Published by Faber & Faber Limited

Monday, October 13, 2025

Double Edged, by Marina Auer

 




Like the author who created her, Dr Erin Taylor is a surgeon living near Durban in KwaZulu-Natal, South Africa.

Erin seems in control of her life, juggling a busy operating schedule, looking after two teenagers, staying fit, and working on keeping her marriage to fellow doctor Oliver on an even keel. But a reunion of friends from her university days brings a troubled past to the fore when one of their gang doesn't show up.

In their varsity days Erin and her friends were known as 'The Furies', and fought to stem a tide of sexual assaults against female students whose drinks had been spiked.

When Erin goes missing a heart-stopping rollercoaster ride of perils and pitfalls begins. This book kept me up TOO LATE for a couple of nights.

Marina Auer delivers twist after twist in this fast-paced, nail-biting story which is well and truly deserving of the title, 'thriller'.

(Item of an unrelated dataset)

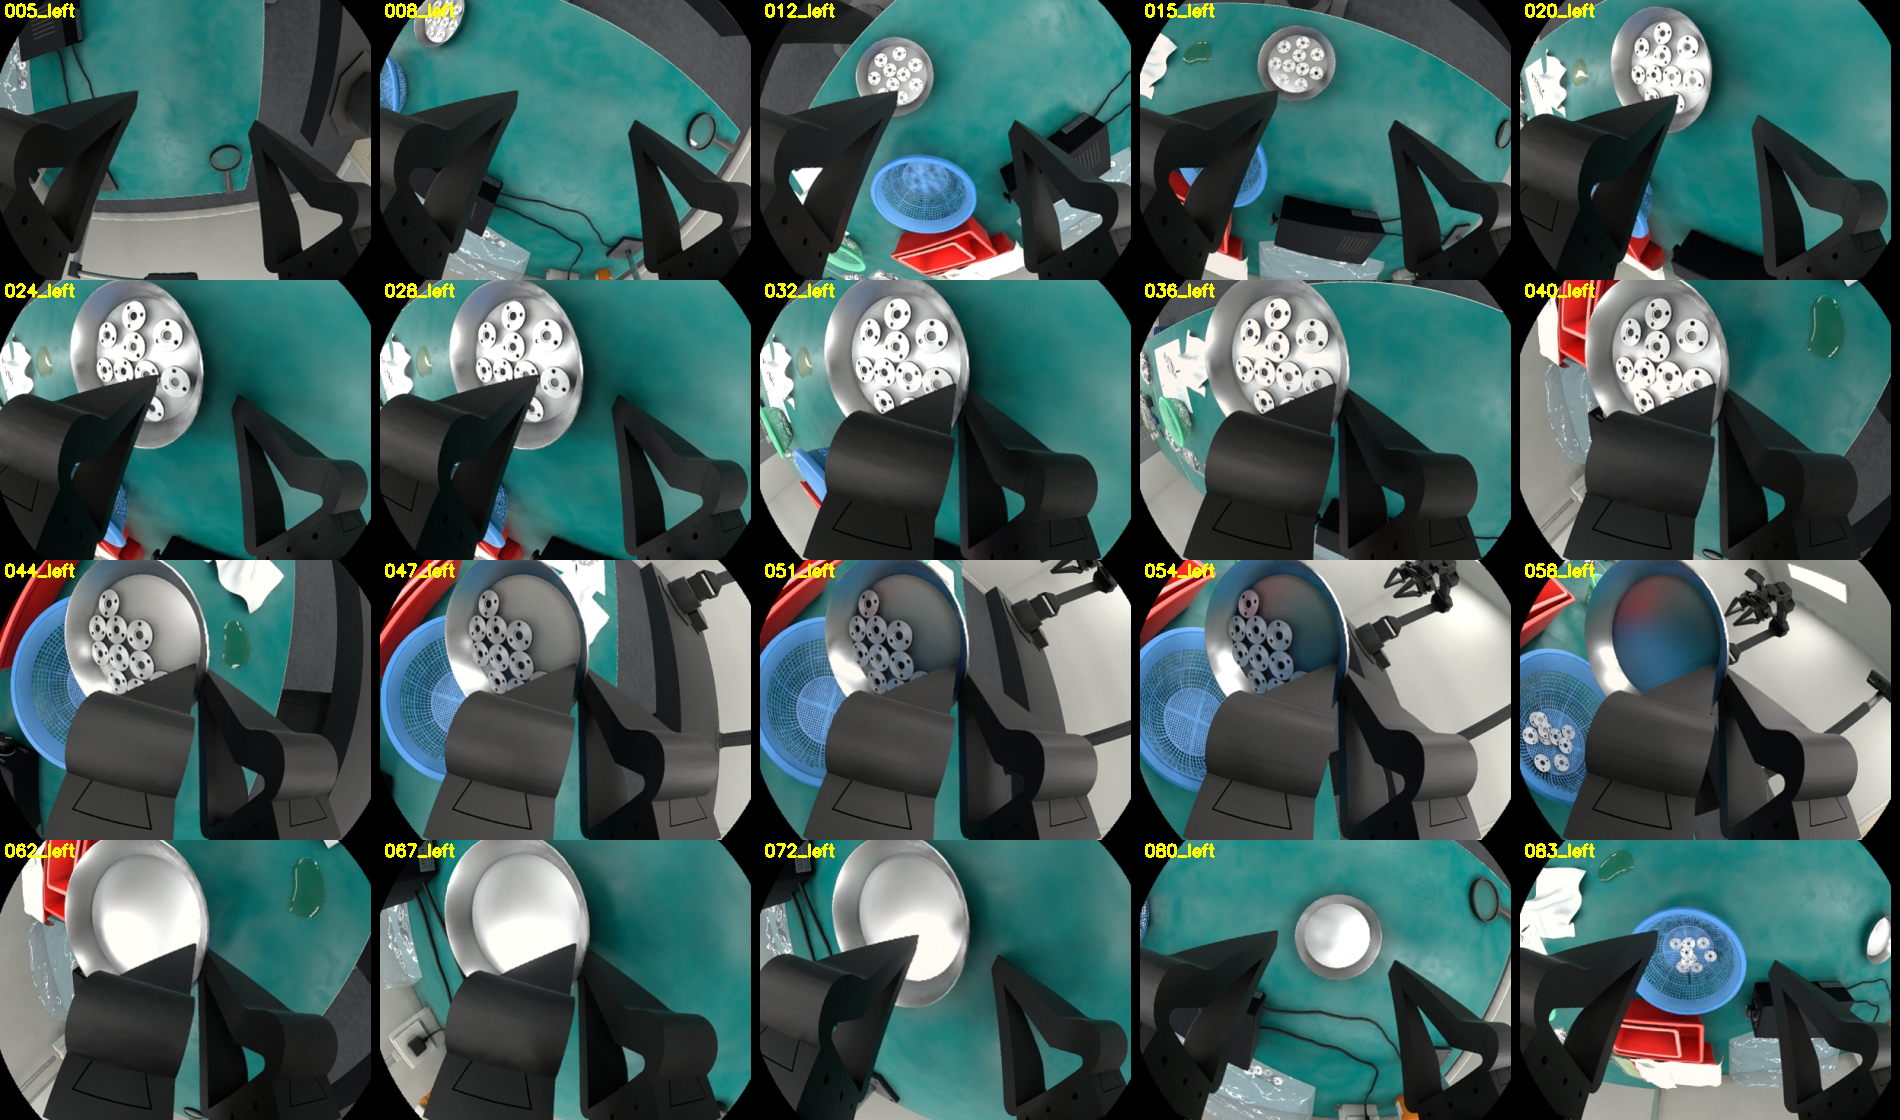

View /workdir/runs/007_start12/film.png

There are some nice insider observations of life in modern South Africa and the characters are all well-rounded and believable, such as Todd, the likabley unlikeable anaesthetist who seems to like his Land Rover more than people. Auer also draws heavily on her own medical knowledge, interspersing interesting biological facts that help to differentiate Double Edged from the rest of the crime fiction pack. 

I can't wait to read Auer's other two books.

Five from five!

Published Kwela, South Africa
Reviewed by Tony Park

Thursday, October 2, 2025

Mad Mabel by Sally Hepworth

 


Elsie Fitzpatrick is 81 years old; she lives on Kenny Lane; “…a peculiar little cobbled street on the periphery of central Melbourne”. She wasn’t always Elsie Fitzpatrick: in 1959 at the age of 15 she was Mabel Waller, the youngest Australian ever to be convicted of murder. She became known world wide as “Mad Mabel”. Elsie tends her beautiful rose garden and keeps her distance from her neighbours, although “enfant terrible” Persephone, aged 7, who lives next door with her mother, Roxanne, is determined to be Elsie’s friend. Elsie already has a friend, Daphne, who is the only one she wants or needs.

Elsie’s peaceful existence is shattered when something happens which draws attention to her true identity and the stories, real and imagined, about her past begin to surface. Reporters begin hounding her wanting what they hope will be all the gory details, until she reaches the point where she feels she has no choice but to trust two podcasters with the story of her life.

This is a brilliant book, written as only Sally Hepworth can write. Elsie speaks with raw honesty which makes this page turner impossible to put down. I’ve never read a Sally Hepworth book I didn’t like and this is one of her very best.